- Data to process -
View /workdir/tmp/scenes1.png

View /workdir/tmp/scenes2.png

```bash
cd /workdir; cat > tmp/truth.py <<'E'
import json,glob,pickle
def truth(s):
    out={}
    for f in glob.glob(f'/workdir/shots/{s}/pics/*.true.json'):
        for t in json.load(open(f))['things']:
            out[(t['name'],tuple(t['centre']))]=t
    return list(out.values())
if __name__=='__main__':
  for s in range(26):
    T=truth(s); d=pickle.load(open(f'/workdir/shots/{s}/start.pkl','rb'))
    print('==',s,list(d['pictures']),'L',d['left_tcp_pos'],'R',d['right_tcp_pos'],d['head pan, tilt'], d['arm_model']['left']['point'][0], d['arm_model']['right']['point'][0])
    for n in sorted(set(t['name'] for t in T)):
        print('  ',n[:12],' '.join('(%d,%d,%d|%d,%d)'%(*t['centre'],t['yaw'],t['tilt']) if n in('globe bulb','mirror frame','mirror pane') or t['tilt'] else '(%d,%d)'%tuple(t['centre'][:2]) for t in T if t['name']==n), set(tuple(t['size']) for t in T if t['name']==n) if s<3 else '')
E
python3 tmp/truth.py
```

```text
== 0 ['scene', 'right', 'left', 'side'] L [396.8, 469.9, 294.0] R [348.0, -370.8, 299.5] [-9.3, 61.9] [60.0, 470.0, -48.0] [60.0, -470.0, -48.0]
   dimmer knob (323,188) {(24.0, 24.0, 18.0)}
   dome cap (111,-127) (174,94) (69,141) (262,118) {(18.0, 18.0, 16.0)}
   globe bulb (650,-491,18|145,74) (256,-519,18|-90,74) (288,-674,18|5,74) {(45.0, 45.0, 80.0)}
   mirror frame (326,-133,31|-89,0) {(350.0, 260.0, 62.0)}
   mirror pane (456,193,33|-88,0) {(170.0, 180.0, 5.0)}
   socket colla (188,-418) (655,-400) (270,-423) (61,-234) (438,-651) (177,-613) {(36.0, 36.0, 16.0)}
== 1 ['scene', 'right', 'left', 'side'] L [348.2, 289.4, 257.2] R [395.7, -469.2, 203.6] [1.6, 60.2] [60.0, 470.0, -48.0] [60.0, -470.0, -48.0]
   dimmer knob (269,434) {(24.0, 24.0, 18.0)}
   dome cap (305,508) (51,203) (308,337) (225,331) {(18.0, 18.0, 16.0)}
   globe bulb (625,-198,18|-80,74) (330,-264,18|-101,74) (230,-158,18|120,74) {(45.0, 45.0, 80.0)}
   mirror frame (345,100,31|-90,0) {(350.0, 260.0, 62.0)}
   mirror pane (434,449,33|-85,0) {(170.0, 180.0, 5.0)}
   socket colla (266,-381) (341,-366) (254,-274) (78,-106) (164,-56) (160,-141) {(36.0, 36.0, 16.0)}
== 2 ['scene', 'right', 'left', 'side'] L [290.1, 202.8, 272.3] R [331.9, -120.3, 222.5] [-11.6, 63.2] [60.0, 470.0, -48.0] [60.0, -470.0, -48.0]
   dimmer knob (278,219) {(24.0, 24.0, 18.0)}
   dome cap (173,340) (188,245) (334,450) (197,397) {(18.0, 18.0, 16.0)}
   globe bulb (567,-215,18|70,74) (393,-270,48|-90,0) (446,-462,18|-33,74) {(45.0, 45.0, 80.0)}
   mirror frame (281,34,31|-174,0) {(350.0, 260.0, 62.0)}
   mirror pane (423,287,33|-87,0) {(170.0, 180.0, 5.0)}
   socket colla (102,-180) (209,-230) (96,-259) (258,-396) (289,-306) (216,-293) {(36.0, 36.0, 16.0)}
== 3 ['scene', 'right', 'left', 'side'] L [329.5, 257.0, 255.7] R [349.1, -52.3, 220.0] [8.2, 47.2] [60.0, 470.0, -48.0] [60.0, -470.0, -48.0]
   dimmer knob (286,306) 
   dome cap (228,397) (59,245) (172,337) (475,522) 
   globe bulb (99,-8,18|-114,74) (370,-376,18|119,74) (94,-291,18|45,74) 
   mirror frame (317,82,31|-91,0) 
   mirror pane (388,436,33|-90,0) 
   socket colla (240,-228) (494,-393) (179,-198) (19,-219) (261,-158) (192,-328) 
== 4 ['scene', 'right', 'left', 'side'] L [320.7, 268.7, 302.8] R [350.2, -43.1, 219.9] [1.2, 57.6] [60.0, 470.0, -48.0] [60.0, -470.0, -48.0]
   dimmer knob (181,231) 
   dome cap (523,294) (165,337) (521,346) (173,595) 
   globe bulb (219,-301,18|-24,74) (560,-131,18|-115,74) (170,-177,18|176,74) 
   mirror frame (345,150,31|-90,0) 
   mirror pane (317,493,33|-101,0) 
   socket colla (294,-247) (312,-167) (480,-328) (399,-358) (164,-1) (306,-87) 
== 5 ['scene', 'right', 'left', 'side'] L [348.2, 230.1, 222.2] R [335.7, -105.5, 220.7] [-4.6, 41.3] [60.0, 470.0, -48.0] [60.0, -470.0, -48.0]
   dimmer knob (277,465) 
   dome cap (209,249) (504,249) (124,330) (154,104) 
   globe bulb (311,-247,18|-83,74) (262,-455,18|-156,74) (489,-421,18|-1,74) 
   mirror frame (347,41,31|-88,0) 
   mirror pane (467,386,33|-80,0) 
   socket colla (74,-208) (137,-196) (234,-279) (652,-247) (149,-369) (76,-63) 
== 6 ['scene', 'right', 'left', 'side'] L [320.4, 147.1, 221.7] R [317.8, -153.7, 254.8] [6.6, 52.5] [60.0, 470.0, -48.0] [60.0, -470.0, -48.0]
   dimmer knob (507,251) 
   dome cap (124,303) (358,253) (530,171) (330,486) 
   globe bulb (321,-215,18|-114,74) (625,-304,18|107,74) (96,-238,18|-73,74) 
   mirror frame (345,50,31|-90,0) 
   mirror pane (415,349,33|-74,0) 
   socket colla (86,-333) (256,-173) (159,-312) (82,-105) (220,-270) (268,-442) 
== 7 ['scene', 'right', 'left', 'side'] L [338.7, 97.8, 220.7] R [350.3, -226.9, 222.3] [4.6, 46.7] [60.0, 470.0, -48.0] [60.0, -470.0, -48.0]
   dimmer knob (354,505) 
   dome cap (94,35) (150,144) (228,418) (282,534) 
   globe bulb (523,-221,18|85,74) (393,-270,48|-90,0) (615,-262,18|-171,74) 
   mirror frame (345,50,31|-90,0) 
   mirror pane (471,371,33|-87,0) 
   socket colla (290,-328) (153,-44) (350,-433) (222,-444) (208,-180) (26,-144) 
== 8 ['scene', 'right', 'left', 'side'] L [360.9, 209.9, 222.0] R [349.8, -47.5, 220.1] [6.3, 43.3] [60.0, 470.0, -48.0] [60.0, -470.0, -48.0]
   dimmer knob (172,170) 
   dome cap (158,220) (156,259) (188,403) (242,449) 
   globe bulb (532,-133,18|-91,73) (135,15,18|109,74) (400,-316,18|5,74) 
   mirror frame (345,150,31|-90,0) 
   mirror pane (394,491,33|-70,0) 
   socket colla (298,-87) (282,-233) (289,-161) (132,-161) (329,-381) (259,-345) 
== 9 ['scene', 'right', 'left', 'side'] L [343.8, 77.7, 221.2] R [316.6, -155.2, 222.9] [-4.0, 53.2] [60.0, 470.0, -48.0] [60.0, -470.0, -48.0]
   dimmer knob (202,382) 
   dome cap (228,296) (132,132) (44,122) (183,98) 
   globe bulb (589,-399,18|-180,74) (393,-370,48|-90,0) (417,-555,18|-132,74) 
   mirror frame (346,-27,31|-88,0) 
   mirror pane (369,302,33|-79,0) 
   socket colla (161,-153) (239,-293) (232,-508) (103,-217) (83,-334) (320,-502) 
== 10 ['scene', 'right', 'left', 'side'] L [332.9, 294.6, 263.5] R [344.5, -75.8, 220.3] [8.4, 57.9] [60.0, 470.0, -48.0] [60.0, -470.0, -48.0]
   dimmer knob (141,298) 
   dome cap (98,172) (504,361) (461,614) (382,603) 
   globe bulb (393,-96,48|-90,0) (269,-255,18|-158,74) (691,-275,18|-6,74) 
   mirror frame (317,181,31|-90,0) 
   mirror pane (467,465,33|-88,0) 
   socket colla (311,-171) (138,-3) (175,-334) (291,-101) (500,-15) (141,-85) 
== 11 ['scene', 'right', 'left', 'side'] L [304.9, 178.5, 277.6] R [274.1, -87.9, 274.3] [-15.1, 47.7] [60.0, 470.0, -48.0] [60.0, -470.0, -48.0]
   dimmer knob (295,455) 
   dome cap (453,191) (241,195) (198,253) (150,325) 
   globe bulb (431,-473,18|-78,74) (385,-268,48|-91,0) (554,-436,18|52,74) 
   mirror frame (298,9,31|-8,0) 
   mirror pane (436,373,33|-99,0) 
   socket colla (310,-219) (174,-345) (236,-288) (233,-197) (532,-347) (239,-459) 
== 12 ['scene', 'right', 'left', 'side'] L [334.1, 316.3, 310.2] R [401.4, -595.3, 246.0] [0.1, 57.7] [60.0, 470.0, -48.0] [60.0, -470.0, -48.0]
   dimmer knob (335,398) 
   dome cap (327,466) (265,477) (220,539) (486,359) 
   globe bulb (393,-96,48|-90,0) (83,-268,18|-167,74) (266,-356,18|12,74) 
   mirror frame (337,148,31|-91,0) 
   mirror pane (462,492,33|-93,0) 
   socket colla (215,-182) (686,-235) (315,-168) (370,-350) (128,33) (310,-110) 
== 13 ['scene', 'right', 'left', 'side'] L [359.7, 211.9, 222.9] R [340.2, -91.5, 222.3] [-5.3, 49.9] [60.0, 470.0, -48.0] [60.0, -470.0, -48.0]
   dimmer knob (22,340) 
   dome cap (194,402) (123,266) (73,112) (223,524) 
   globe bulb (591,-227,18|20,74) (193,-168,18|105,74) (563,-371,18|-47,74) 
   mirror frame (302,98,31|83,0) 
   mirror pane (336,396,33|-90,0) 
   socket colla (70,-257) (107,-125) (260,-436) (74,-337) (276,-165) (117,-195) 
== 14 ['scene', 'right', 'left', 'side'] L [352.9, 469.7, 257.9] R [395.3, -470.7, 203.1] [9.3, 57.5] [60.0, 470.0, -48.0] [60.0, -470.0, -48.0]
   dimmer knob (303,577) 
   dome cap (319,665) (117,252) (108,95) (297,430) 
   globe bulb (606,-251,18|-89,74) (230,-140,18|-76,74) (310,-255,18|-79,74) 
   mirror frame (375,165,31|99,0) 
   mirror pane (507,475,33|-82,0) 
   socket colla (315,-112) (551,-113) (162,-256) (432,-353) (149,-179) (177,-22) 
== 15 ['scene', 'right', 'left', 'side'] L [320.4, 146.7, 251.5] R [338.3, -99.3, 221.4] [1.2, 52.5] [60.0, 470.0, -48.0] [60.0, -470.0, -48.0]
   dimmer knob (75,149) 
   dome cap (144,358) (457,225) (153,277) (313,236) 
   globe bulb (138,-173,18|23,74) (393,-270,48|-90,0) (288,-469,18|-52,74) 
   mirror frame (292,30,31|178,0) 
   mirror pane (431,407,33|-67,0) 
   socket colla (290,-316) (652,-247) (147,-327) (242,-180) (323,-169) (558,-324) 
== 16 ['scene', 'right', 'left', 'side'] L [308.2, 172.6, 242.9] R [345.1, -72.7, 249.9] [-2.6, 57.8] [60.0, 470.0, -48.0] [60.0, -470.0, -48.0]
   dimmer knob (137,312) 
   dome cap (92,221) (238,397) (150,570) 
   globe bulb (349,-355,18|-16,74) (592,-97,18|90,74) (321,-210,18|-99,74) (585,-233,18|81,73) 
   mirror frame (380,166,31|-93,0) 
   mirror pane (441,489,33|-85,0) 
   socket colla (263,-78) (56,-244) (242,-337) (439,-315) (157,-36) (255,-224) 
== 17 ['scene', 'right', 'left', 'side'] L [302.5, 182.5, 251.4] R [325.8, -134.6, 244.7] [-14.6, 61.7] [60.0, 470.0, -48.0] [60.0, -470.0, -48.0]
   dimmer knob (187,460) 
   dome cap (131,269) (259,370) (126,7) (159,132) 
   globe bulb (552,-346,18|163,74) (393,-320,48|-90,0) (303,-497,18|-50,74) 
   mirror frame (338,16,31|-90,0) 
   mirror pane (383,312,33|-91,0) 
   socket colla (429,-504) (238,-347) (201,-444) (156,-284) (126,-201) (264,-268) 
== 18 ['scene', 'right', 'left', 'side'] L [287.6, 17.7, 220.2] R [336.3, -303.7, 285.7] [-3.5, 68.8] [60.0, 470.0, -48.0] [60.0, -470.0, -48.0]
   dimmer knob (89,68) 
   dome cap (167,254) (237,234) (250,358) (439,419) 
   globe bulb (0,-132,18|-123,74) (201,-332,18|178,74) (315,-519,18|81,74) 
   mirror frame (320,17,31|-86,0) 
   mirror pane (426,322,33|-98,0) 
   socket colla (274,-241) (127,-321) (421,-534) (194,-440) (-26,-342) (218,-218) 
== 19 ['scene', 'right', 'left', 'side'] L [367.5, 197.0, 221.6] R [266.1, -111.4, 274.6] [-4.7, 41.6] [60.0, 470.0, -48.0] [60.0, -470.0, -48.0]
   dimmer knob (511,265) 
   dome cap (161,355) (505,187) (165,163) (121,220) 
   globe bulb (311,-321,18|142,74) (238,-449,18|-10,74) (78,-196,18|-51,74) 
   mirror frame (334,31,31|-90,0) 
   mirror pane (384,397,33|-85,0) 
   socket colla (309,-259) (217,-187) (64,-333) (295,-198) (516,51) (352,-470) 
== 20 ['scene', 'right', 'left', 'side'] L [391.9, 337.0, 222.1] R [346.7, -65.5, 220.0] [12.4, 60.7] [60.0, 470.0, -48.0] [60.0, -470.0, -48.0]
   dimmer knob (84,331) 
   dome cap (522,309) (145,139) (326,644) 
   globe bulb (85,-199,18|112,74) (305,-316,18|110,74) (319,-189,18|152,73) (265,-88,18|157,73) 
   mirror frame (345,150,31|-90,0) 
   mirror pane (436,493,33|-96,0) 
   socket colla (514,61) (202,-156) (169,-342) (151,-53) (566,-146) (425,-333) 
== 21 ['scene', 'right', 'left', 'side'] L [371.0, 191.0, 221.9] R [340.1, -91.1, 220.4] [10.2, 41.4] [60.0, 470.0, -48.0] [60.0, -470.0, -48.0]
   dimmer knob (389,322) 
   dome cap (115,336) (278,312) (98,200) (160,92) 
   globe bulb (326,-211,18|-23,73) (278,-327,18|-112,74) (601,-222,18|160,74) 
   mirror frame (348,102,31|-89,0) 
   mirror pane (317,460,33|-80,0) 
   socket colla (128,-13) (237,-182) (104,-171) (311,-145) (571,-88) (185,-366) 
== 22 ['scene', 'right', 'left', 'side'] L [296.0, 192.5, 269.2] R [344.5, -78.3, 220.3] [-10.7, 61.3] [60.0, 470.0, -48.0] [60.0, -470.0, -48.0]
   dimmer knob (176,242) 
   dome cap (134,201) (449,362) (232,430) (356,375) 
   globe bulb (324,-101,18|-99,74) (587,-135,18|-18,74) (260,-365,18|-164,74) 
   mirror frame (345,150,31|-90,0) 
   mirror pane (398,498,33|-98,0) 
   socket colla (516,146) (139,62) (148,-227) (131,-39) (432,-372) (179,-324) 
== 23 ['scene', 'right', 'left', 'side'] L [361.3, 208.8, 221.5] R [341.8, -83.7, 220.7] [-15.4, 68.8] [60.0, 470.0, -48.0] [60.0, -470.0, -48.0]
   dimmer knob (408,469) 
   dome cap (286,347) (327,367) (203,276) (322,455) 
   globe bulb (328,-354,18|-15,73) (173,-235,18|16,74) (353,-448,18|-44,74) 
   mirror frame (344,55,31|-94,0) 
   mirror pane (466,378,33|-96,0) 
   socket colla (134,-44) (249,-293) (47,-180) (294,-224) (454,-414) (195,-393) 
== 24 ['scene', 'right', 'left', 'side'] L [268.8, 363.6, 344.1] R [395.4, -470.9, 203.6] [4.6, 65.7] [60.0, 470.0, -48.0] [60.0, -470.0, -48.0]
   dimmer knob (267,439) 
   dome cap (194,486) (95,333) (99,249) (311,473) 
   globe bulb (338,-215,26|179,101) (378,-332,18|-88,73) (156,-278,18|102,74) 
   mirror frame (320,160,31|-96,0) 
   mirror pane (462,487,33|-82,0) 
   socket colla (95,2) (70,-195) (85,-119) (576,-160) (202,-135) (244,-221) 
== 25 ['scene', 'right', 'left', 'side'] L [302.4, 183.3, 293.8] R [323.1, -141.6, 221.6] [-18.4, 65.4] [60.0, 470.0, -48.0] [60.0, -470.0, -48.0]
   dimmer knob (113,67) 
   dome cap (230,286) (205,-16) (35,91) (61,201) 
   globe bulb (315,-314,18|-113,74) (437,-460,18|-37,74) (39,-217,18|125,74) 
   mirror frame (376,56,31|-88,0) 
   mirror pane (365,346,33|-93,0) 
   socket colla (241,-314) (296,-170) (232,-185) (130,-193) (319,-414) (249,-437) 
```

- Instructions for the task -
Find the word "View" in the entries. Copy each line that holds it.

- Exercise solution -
View /workdir/tmp/scenes1.png
View /workdir/tmp/scenes2.png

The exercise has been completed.